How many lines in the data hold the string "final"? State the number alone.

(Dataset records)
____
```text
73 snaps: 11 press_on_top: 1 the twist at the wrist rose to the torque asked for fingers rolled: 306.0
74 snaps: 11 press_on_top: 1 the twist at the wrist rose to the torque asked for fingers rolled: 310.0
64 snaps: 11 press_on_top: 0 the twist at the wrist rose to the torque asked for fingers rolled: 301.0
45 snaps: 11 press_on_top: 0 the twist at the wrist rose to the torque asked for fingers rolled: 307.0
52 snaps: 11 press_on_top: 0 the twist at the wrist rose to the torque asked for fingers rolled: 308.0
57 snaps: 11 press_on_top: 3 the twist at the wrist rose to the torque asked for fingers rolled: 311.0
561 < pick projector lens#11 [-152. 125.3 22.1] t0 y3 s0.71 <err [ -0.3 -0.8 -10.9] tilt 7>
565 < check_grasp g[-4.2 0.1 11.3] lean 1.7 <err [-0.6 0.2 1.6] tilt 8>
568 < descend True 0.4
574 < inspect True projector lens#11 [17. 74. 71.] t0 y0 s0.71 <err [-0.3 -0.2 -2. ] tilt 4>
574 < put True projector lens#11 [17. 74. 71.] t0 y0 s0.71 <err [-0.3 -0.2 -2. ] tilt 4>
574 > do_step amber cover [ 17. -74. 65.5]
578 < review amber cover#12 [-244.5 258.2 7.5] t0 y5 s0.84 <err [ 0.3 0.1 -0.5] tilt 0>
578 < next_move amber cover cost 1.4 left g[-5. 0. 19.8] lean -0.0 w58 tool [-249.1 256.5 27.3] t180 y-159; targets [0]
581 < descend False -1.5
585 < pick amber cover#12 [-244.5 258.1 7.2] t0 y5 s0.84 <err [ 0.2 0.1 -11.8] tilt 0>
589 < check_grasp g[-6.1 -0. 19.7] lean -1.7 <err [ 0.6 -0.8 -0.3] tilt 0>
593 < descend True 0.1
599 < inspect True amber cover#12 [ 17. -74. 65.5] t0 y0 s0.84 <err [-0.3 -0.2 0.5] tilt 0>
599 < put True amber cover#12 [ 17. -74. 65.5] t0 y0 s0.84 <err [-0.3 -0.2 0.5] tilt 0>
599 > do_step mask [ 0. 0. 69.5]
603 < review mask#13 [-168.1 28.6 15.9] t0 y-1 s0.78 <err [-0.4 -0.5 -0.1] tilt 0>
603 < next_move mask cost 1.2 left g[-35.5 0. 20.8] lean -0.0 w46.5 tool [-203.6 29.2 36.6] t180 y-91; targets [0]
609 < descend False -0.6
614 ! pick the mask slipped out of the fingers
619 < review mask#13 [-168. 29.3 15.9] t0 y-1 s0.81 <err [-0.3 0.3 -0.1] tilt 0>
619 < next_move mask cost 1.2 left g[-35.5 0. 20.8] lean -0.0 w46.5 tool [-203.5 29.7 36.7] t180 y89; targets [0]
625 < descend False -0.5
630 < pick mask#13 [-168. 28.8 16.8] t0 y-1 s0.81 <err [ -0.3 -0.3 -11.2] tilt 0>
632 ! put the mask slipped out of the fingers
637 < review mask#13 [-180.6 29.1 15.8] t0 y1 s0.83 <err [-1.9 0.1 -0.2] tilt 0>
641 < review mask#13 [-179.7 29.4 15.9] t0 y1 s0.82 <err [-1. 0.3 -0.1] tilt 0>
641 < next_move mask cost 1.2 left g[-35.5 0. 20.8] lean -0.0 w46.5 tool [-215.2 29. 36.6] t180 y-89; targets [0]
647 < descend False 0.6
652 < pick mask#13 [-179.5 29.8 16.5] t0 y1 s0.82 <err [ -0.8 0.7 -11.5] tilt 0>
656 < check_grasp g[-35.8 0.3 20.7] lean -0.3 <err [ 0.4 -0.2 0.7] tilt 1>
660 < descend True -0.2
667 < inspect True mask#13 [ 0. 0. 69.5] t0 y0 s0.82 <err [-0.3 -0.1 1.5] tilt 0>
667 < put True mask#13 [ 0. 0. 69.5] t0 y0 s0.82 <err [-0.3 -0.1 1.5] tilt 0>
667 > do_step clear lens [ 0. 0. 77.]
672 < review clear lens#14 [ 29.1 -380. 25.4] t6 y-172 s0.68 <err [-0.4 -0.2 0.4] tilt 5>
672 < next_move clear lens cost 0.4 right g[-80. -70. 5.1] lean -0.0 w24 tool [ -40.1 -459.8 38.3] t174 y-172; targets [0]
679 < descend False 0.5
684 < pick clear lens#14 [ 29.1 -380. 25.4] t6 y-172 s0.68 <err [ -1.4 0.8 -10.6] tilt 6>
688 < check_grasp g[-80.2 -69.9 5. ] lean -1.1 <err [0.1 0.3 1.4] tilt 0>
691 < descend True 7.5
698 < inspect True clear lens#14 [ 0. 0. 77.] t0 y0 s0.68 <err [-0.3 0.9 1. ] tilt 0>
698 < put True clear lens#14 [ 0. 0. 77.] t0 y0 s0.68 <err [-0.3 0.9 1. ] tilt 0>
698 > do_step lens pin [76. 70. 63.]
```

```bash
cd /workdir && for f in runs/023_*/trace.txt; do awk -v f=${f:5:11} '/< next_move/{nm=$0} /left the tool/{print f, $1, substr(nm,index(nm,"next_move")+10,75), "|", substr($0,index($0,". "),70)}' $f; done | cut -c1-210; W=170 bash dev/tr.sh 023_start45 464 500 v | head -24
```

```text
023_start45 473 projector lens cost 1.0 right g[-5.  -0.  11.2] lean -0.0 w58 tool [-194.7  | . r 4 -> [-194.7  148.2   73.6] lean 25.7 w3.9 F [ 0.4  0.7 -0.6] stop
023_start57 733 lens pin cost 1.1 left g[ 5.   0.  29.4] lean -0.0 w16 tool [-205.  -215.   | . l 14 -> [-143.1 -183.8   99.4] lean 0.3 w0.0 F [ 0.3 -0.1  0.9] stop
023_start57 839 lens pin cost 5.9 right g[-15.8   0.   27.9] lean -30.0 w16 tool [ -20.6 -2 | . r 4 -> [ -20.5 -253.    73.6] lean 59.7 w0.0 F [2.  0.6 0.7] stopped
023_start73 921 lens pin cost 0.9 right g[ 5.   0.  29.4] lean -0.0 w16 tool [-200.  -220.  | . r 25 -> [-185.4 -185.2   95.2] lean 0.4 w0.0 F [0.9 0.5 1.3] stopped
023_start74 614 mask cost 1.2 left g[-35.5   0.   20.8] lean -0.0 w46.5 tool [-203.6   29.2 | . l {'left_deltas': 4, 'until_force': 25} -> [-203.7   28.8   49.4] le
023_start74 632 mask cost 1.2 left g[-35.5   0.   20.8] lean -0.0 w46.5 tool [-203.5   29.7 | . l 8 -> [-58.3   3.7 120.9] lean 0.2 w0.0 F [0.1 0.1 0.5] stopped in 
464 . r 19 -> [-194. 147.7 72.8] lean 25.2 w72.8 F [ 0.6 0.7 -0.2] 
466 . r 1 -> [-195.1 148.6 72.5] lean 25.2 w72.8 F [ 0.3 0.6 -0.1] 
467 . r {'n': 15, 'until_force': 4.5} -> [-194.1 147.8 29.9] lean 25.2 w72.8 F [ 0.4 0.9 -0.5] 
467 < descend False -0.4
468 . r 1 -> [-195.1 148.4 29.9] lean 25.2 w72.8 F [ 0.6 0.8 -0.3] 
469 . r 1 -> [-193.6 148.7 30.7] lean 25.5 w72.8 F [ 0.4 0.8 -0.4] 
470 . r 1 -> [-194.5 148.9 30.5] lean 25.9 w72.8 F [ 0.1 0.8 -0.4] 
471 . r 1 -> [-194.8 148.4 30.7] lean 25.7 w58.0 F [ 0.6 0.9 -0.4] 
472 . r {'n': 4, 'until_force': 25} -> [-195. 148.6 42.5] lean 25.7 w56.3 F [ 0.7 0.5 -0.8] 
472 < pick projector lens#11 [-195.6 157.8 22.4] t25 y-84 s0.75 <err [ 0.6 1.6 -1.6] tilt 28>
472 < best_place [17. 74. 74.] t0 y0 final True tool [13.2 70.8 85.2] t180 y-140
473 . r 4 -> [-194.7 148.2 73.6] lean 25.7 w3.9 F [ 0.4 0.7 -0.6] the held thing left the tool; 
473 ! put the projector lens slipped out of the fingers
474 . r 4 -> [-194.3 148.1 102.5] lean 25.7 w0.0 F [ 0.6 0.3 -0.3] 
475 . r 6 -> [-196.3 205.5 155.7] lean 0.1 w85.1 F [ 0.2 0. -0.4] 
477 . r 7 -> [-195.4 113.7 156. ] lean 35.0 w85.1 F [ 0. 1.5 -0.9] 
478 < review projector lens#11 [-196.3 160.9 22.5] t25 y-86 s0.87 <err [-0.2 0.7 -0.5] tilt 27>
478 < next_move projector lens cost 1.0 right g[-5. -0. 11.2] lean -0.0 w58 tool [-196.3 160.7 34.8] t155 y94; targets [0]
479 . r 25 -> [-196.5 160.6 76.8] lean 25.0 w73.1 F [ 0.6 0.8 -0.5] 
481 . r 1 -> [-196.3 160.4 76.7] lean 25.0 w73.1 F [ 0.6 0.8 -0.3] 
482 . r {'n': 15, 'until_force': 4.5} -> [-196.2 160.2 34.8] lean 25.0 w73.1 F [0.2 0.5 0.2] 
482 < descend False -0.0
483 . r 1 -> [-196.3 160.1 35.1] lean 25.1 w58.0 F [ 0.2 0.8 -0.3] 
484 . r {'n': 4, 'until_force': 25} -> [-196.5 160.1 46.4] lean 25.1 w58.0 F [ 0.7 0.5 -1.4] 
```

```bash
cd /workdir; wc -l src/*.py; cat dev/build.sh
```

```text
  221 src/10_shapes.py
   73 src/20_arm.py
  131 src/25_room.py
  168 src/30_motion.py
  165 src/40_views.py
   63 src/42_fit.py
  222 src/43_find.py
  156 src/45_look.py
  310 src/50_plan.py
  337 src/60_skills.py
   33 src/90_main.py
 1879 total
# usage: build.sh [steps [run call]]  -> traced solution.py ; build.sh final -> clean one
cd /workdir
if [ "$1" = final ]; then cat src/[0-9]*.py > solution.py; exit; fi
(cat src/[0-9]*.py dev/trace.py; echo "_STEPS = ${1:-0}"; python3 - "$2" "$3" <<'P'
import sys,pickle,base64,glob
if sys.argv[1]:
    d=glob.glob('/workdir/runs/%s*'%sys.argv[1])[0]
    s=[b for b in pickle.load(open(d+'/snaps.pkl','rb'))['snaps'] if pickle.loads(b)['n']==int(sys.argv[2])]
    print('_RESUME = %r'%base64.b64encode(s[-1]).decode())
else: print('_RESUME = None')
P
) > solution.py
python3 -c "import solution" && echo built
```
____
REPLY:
3